A este respecto, Recabarren
en sus esritos de 1924, y a propósito de la posibilidad de una Asamblea
Constituyente, siempre concibió la transformación del Estado y abogó por la
descentralización e incluso un sistema federal, "que entregue a
los ciudadanos de las distintas regiones el derecho a trabajar por la grandeza
de cada región" y pone como ejemplo "la región
maderera, esclavizada al capricho de especuladores criminales que dañan a todos
los habitantes". En este caso, también la democratización del sistema
político aparece en sus escritos siempre asociada con el combate a la
especulación, la reivindicación del trabajo y la justicia social.
Aboga por el cooperativismo,
experiencia que conoció en Europa y que especialmente los socialistas belgas
habían desarrollado, como una forma de "combatir el lucro y la
usura y poner en manos de los trabajadores la mayor suma de bienestar
posible" en el período previo a la fundación del POS. Lo
mismo el municipio, al que ve como un instrumento útil en las luchas de los
trabajadores y trabajadoras en la lucha por su emancipación.
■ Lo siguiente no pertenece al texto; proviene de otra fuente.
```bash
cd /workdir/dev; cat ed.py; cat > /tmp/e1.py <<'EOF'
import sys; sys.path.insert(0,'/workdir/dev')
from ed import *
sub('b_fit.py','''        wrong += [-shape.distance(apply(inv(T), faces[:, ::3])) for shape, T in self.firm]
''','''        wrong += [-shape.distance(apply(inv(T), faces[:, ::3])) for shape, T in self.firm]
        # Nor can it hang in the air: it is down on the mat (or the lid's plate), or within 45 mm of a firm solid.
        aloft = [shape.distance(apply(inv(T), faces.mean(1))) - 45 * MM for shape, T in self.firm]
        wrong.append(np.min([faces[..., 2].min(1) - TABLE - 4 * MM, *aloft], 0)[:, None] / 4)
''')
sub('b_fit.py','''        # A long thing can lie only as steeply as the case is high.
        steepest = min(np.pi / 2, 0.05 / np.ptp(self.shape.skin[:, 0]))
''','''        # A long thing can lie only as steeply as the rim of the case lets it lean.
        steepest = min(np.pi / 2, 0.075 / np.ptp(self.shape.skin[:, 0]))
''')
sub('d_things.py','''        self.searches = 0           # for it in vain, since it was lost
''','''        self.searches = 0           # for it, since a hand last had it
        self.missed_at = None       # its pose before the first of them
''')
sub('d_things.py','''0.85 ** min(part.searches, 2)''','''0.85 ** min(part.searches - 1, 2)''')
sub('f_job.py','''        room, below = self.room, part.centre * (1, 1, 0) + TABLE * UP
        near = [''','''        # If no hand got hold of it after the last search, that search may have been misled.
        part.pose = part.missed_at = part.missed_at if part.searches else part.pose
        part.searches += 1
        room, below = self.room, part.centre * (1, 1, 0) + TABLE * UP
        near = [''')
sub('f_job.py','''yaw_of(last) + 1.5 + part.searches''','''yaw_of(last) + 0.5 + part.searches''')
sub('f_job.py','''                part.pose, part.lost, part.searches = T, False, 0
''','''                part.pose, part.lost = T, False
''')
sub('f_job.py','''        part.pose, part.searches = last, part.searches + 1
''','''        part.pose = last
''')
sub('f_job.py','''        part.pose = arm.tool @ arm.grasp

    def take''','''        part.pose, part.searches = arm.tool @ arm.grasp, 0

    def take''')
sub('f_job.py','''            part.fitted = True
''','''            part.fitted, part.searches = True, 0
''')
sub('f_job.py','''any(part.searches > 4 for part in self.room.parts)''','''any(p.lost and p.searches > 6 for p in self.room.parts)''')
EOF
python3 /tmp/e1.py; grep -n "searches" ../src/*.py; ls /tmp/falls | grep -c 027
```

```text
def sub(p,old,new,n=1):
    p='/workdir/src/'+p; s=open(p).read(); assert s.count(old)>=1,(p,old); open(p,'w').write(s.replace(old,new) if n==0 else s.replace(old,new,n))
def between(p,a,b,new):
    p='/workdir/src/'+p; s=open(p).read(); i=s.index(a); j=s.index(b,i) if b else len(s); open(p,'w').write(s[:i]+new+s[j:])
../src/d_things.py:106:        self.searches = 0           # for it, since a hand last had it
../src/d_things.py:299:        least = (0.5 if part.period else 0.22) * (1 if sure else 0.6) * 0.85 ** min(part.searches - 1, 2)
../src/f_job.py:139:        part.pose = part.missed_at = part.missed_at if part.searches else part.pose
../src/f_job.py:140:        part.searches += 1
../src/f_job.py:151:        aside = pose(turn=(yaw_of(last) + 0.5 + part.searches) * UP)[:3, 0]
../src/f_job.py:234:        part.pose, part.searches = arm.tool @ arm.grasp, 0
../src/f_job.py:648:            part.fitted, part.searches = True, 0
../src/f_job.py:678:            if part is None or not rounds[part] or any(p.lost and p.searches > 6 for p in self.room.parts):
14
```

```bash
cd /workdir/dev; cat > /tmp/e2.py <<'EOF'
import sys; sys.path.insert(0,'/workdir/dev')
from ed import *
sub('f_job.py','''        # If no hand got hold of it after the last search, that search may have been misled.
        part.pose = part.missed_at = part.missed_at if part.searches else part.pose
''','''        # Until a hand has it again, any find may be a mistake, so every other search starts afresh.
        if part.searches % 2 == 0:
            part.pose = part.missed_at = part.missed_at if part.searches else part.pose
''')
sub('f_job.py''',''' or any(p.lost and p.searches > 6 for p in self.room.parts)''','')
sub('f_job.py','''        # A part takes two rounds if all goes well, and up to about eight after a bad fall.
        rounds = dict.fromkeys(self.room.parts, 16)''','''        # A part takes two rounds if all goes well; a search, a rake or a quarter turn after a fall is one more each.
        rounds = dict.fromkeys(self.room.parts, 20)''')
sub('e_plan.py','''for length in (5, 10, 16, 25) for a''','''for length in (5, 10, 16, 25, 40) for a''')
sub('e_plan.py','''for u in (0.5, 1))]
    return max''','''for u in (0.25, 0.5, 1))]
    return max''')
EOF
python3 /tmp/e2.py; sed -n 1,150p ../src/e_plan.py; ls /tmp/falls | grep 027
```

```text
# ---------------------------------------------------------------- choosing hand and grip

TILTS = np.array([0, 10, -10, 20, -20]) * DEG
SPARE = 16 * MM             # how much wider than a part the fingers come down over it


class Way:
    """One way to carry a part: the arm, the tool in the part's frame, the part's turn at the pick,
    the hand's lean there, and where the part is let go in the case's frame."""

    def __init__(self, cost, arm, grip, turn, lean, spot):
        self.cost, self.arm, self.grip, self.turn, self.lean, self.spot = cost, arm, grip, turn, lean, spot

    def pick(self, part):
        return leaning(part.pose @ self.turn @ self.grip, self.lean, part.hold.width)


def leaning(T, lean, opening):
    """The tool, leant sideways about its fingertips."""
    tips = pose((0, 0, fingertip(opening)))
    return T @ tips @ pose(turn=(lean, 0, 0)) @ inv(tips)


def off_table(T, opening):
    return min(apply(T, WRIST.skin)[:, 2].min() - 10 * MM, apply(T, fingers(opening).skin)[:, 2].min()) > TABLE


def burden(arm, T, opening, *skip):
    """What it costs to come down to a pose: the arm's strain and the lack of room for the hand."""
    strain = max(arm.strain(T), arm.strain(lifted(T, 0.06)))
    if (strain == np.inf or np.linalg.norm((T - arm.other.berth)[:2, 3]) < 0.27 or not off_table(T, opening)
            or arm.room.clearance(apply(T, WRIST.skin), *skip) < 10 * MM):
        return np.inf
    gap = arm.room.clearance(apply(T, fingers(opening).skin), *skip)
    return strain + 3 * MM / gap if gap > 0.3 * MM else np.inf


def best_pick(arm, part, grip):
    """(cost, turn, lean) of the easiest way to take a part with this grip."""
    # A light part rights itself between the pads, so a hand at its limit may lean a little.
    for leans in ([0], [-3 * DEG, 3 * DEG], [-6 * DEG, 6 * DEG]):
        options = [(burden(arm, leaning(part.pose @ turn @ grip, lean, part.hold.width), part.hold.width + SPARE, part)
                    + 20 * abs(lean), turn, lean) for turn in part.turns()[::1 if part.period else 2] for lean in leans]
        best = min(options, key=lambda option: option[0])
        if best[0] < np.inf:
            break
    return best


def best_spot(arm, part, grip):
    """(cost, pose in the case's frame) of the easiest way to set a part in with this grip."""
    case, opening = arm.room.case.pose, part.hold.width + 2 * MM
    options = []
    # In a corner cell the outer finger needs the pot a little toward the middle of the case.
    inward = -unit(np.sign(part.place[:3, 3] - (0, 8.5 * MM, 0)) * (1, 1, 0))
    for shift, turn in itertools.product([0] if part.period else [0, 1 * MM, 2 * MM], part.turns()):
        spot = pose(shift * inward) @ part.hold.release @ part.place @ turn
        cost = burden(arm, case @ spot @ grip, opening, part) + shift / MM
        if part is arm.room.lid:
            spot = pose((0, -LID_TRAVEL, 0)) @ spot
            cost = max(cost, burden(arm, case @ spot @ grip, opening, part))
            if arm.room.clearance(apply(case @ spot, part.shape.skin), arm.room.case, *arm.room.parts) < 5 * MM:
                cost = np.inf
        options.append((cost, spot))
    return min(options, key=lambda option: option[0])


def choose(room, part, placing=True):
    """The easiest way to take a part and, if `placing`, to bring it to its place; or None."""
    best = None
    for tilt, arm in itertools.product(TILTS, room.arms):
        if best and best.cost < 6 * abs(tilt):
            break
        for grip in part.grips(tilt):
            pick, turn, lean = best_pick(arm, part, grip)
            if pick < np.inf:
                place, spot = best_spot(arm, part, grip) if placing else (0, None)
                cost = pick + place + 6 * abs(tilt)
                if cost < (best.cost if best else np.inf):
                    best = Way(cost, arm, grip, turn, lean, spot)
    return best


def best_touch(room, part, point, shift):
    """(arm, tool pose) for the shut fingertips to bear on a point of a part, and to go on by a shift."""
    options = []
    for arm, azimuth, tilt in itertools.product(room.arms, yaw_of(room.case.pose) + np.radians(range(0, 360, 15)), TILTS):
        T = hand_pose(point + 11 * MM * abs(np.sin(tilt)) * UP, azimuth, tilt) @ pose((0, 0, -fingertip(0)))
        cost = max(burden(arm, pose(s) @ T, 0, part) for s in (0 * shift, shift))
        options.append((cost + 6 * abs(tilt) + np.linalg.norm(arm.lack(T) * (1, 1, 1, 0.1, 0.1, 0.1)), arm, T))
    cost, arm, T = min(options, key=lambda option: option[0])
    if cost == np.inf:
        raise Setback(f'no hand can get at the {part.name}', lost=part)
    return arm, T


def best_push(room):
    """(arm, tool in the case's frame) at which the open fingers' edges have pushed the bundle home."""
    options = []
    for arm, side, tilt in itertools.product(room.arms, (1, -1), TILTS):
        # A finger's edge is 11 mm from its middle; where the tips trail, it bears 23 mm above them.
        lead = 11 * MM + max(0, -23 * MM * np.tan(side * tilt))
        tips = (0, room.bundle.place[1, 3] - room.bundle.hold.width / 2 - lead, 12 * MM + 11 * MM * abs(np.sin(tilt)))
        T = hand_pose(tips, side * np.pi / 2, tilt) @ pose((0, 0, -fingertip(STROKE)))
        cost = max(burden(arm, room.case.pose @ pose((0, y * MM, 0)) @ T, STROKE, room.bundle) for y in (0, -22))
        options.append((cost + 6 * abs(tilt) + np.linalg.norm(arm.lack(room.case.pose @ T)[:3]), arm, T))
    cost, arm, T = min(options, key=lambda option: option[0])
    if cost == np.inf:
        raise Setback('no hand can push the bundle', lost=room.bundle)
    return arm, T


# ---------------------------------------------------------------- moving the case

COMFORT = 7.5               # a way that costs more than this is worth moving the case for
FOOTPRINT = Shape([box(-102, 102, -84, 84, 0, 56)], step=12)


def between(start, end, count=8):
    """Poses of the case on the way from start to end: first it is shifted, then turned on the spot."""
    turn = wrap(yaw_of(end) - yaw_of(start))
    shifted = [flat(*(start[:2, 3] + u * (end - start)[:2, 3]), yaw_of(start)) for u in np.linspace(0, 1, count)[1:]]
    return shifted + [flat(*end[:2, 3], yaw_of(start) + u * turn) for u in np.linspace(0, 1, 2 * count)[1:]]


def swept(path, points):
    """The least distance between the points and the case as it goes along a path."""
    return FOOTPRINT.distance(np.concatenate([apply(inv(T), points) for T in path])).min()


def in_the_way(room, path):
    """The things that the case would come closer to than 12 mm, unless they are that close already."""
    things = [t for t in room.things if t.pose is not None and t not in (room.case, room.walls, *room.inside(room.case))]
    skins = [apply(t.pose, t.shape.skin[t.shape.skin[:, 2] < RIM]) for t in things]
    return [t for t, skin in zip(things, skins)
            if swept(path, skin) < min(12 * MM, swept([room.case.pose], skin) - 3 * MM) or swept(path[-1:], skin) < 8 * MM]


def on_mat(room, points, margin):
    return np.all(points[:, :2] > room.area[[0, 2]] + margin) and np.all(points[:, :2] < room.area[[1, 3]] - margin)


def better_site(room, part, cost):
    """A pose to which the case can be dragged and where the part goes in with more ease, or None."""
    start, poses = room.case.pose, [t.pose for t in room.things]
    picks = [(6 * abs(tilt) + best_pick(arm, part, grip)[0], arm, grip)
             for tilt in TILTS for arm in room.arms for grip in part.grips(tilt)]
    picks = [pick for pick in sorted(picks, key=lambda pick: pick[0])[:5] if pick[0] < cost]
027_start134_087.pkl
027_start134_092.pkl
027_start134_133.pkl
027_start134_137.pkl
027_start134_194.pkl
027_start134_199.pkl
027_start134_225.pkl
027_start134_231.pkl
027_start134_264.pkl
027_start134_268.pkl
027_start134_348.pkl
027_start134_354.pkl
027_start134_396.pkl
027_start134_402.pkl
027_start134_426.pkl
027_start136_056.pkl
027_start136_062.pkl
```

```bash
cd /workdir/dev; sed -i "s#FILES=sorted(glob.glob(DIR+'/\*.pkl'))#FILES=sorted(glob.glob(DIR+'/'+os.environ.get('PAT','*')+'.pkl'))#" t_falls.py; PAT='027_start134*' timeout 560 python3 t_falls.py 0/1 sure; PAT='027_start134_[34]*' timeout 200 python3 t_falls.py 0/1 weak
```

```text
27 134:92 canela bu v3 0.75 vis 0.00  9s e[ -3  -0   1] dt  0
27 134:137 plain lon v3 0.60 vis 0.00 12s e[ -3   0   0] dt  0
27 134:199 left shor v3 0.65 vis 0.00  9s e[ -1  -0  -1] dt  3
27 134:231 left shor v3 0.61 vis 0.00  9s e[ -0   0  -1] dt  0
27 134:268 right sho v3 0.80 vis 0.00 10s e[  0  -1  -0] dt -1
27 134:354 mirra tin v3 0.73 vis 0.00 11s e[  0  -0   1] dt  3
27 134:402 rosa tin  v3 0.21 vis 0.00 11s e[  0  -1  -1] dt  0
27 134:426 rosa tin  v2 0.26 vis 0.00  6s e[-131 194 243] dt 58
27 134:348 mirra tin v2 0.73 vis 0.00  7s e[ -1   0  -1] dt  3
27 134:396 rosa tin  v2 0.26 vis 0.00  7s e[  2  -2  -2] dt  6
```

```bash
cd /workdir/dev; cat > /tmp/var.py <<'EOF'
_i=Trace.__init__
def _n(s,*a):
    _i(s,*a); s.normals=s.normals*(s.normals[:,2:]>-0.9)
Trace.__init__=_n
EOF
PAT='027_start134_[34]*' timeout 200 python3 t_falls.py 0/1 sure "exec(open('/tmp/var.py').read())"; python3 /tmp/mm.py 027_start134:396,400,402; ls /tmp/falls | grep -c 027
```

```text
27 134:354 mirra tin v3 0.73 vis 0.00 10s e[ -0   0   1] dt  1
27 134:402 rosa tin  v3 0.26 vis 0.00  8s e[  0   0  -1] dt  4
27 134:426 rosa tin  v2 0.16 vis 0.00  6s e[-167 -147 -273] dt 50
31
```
No dejó ámbito en
el que experimentar nuevas formas de asociatividad; formas de lucha por la
emancipación de la clase trabajadora -en la que siempre incluyó a "todos
los que viven de un salario" incluidos empleados y pequeños
propietarios-.
De no ser por las luchas
obreras y populares del siglo XX continuadoras de las ideas y práctica de
Recabarren, que junto a la iniciativa de gobiernos progresistas de diverso
signo crearon, entre otras, la CORFO y la red de empresas estatales que construyeron
infraestructura y conectividad; que lucharon y conquistaron la reforma agraria
que transformó el campo además de derrotar a la oligarquía terrateniente; la
reforma educacional que universalizó la cobertura de la matrícula y creó un
sistema escolar y universitario que fueron orgullo del país; y la más
importante de todas sus realizaciones, la nacionalización del cobre, que es la
que lo ha resguardado de todas las crisis económicas internacionales de los
últimos cincuenta años. De no ser por ello, la vergonzante obra de la dictadura
que vino a interrumpir esta línea de progreso y democratización no sería sino
un pie de página en los libros de historia.
En efecto, su obsesión por las
"ventajas comparativas" que sirvieron de argumento ideológico para
destruir la industria nacional y de paso aniquilar al movimiento sindical, o
debilitarlo al menos, convirtieron a Chile en el paraíso de los capitales
rentistas y la especulación financiera, que siempre van de la mano y que en la
actual coyuntura pretenden restaurar en su máxima pureza doctrinaria las bases
de un neoliberalismo recargado que le entregue y asegure el poder. Lo mismo que
ha hecho Milei en Argentina y pretenden el resto de las oligarquías
latinoamericanas subordinadas a la dirección de la ultraderecha
norteamericana.
Lo que Recabarren escribe en El
socialista de Antofagasta en1919, en ese sentido, podría haberlo escrito hoy de
haber estado vivo: "La Asamblea de delegados de la Federación Obrera
declara que la llamada crisis, es un acto de especulación destinado a reducir
todavía más la ración de hambre que se le da al productor del salitre, y del
cobre, para dejar más libre la ganancia de los agiotistas que se hacen llamar
propietarios de las industrias, al amparo de la fuerza."